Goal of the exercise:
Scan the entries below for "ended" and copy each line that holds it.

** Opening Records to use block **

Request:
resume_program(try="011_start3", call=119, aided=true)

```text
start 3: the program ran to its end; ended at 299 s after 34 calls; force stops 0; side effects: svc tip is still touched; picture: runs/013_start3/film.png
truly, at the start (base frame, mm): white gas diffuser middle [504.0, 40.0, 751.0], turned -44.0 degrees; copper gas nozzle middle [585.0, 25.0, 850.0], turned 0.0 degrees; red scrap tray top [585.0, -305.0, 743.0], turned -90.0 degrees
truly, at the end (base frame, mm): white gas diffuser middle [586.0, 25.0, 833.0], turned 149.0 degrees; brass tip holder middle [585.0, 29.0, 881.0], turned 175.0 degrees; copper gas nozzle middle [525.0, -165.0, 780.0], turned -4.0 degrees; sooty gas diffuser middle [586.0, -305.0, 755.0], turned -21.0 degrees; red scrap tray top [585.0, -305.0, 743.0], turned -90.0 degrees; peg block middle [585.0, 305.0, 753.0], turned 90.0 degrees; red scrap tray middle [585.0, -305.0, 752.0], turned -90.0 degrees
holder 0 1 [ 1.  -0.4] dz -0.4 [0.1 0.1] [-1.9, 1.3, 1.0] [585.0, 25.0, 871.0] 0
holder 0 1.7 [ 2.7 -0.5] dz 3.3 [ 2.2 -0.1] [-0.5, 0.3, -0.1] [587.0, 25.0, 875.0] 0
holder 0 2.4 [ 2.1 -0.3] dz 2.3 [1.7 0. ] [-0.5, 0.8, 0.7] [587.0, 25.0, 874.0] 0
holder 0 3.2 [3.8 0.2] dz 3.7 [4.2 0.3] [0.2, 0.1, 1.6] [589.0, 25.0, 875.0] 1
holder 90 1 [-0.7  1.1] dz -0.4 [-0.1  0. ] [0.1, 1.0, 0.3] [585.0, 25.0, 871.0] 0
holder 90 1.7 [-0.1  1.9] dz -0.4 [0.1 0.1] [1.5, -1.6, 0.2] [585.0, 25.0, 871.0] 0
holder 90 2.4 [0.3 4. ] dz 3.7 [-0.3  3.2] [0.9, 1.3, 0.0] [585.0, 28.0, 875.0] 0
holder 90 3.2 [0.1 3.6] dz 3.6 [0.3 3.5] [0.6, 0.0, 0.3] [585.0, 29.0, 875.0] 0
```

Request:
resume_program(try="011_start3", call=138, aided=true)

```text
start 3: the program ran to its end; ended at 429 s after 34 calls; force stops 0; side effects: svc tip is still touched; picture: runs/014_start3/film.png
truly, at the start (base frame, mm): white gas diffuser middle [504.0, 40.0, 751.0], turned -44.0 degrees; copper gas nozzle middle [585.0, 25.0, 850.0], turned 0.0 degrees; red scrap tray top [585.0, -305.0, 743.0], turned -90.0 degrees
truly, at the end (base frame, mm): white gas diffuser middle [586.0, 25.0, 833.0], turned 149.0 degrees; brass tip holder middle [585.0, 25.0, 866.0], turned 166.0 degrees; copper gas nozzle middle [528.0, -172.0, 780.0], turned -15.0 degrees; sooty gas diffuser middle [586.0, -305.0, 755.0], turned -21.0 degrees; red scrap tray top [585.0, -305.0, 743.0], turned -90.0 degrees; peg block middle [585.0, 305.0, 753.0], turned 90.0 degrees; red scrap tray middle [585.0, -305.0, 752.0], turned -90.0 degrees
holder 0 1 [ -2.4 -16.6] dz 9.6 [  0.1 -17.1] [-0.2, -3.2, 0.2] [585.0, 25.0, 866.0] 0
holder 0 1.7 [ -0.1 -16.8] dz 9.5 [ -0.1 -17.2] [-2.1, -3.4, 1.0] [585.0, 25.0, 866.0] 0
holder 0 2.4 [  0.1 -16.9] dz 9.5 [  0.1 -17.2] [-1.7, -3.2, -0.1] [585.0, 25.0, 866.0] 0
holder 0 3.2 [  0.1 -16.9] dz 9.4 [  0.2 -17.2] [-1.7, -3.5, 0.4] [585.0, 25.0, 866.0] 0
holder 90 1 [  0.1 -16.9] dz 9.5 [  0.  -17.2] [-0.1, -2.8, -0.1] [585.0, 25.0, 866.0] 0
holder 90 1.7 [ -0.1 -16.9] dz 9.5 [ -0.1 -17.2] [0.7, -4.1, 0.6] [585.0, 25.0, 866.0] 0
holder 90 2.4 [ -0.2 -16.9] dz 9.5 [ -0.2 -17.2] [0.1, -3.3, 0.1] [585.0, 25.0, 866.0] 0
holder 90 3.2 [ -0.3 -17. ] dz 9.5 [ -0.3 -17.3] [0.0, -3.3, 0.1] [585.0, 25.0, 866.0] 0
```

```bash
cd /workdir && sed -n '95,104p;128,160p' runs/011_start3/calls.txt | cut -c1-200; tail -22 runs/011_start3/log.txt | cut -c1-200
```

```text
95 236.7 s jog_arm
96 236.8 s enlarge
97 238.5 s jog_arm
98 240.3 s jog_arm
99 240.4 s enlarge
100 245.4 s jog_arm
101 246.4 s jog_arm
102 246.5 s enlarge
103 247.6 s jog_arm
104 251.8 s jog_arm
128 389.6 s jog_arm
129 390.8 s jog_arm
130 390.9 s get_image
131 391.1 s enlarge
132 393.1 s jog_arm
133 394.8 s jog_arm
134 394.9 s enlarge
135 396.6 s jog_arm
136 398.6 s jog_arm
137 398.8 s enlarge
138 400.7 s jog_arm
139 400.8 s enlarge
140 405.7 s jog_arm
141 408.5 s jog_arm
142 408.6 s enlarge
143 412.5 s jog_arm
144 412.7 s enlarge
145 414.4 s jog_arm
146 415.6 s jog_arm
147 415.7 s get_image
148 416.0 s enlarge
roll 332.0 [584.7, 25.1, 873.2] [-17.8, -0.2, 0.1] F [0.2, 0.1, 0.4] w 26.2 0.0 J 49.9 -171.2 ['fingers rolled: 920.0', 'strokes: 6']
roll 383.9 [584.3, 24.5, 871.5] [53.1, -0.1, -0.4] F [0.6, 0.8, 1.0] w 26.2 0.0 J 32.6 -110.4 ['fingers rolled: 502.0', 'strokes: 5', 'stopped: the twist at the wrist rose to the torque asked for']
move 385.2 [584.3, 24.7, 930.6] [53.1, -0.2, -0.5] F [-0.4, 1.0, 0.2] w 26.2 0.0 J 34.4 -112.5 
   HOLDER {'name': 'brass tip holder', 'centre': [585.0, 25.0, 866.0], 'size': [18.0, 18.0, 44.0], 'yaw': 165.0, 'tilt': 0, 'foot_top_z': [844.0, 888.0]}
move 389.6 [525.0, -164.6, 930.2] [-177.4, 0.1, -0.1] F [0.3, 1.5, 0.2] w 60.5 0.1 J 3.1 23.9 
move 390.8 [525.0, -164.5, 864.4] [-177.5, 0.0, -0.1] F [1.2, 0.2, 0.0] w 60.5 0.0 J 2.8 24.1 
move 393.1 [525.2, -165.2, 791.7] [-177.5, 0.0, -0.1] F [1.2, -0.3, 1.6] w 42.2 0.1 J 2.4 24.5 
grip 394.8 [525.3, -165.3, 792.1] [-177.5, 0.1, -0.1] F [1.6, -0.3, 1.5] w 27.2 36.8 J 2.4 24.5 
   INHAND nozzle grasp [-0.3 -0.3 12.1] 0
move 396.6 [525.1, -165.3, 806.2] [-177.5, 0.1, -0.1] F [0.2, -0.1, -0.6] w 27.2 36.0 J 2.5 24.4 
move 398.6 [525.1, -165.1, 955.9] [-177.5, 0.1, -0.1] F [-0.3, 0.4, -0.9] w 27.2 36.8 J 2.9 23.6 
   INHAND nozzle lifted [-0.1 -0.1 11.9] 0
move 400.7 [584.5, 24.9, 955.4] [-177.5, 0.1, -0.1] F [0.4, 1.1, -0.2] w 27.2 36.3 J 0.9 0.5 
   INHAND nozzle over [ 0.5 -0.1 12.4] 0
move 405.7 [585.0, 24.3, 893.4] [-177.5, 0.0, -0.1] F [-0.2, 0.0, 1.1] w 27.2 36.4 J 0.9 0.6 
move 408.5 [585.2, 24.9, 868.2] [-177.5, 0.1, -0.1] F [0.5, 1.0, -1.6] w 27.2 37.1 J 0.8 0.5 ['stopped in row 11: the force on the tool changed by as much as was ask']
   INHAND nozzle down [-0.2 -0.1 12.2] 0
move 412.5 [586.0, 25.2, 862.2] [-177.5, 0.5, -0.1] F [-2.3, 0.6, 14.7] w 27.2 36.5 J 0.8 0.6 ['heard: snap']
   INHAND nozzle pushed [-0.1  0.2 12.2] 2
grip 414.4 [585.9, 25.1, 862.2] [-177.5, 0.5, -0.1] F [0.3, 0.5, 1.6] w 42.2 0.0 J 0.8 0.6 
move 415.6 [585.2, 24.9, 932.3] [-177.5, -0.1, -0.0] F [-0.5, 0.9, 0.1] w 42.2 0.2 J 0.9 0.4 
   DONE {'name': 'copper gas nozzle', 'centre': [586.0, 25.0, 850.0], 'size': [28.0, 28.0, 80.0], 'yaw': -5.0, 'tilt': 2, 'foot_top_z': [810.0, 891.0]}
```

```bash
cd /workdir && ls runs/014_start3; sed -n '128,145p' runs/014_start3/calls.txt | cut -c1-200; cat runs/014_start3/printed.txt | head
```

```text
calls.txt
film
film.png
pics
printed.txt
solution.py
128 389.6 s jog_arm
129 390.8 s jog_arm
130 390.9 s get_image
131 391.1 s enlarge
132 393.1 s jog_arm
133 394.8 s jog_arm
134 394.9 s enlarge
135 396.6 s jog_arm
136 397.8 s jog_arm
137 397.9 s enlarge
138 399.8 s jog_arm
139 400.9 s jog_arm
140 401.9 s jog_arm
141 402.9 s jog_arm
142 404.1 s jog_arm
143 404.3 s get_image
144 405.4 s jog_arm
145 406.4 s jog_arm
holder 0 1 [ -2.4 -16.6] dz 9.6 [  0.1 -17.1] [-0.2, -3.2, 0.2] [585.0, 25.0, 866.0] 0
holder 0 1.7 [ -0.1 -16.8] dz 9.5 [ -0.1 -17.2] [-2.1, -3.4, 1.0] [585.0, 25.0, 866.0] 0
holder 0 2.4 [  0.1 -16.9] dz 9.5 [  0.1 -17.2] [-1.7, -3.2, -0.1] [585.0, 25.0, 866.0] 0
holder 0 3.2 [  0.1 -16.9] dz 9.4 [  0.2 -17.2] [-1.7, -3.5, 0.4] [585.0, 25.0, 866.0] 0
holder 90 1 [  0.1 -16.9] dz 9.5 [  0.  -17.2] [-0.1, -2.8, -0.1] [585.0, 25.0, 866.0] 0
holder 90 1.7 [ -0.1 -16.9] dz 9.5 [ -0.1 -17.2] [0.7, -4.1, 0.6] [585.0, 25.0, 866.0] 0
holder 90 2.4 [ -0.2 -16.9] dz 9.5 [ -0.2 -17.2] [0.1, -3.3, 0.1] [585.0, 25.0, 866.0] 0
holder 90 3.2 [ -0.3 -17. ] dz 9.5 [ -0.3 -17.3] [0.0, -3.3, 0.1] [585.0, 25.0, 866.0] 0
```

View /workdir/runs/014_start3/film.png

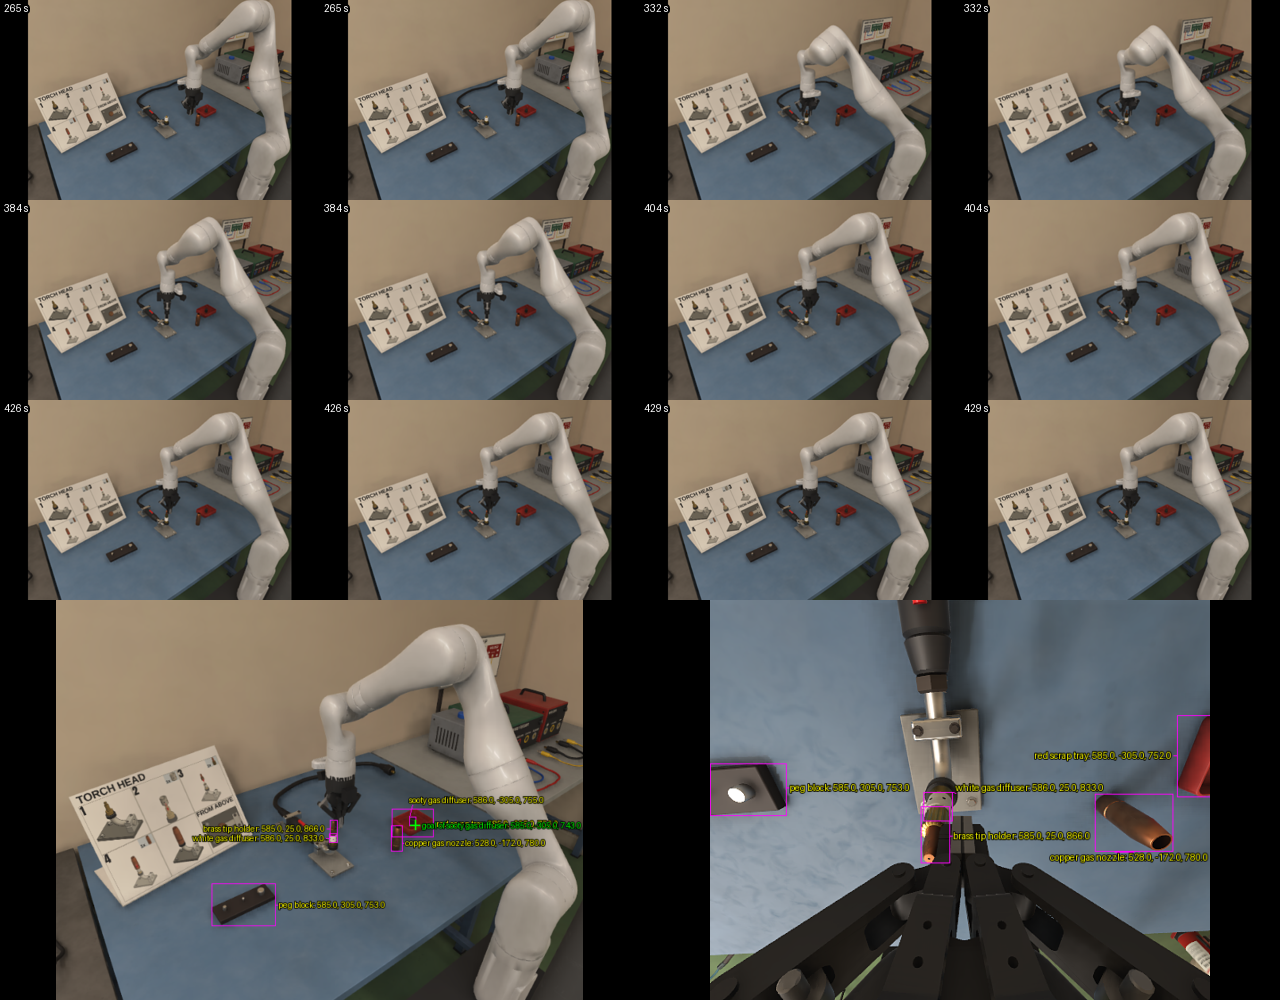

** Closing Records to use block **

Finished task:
start 3: the program ran to its end; ended at 299 s after 34 calls; force stops 0; side effects: svc tip is still touched; picture: runs/013_start3/film.png
start 3: the program ran to its end; ended at 429 s after 34 calls; force stops 0; side effects: svc tip is still touched; picture: runs/014_start3/film.png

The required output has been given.